In his teachings, Confucius emphasized man’s relationship in society and how he should behave harmoniously within it. He prized nobility in character and emphasized the importance of rituals (such as ancestor worship) in uniting people within a society. For Confucius, respect for others was very important. However, this respect depended on the person’s rank in the family and in the society. Confucianism stressed the importance of filial piety, which was the deepest form of respect especially reserved for emperors, fathers, and older brothers. Filial piety, however, meant that high-ranking persons should act in ways that made them worthy of respect. This ideology only went through an explosive growth after Confucius’ death. It was later adopted as a state cult with the emperor at its head.

Taoism

Lao-tzu (Laozi) was the name of a semi-legendary figure who founded Taoism in the sixth century. His name means ‘old man’ or ‘old master’. Little was known about his early life except that he worked in a Chinese archive before he (just like Confucius) decided that it was time to retire. According to tradition, he traveled west by riding a water buffalo but failed to pay the toll when he reached the city gates. He decided to pay the gatekeeper by dictating the classic Taoist text, the Tao Te Ching (The Classic of the Way and its Power). The gatekeeper accepted his wisdom as payment and allowed him as well as his water buffalo to pass. According to legend, Lao-tzu later became immortal.
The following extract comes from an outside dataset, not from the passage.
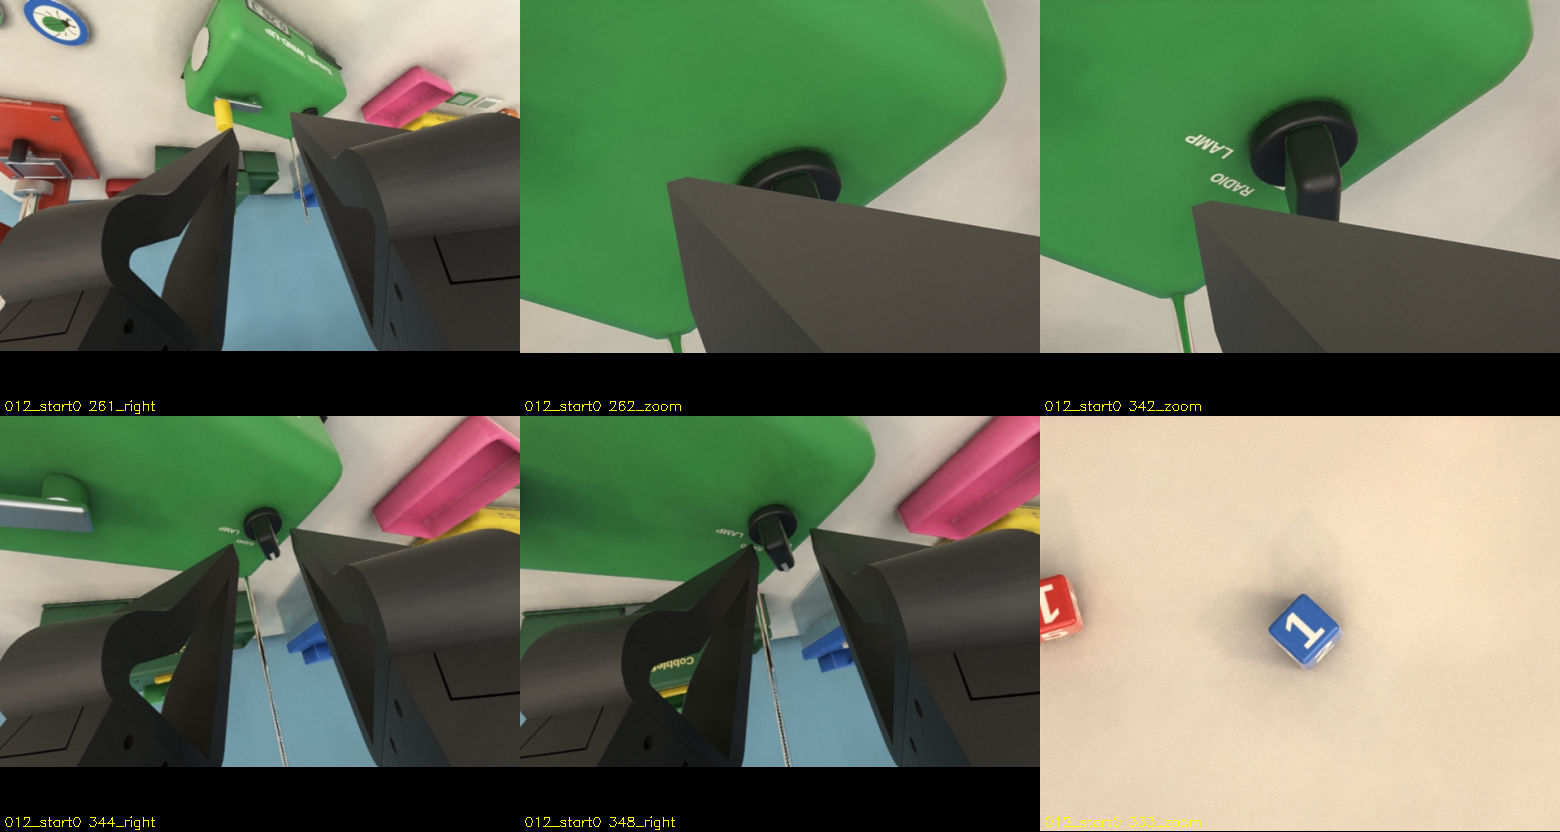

Apart from Confucianism, Taoism was one of China’s homegrown religions/philosophies. For the Taoists, the heart of everything is the Tao, an indescribable ‘thing’ from which everything came from (the Mother of All Things). Taoism emphasized passivity, and that a person should live in harmony with the Tao. His masterpiece, the book Tao Te Ching, dealt with death, emptiness, knowledge, and the government.

Buddhism

Siddharta Gautama, the man who would later be known as the Buddha, was born in the city of Lumbini in present-day Nepal in 623 BC. He was born premature, and astrologers prophesied that the boy would either conquer the world in the future or completely reject it. His father wanted Siddharta to conquer the world, so he kept the child inside their palace to protect him from evil. Siddharta grew up in opulence and safety, but in all these, he found no satisfaction, so he left the security of his palace at the age of 29.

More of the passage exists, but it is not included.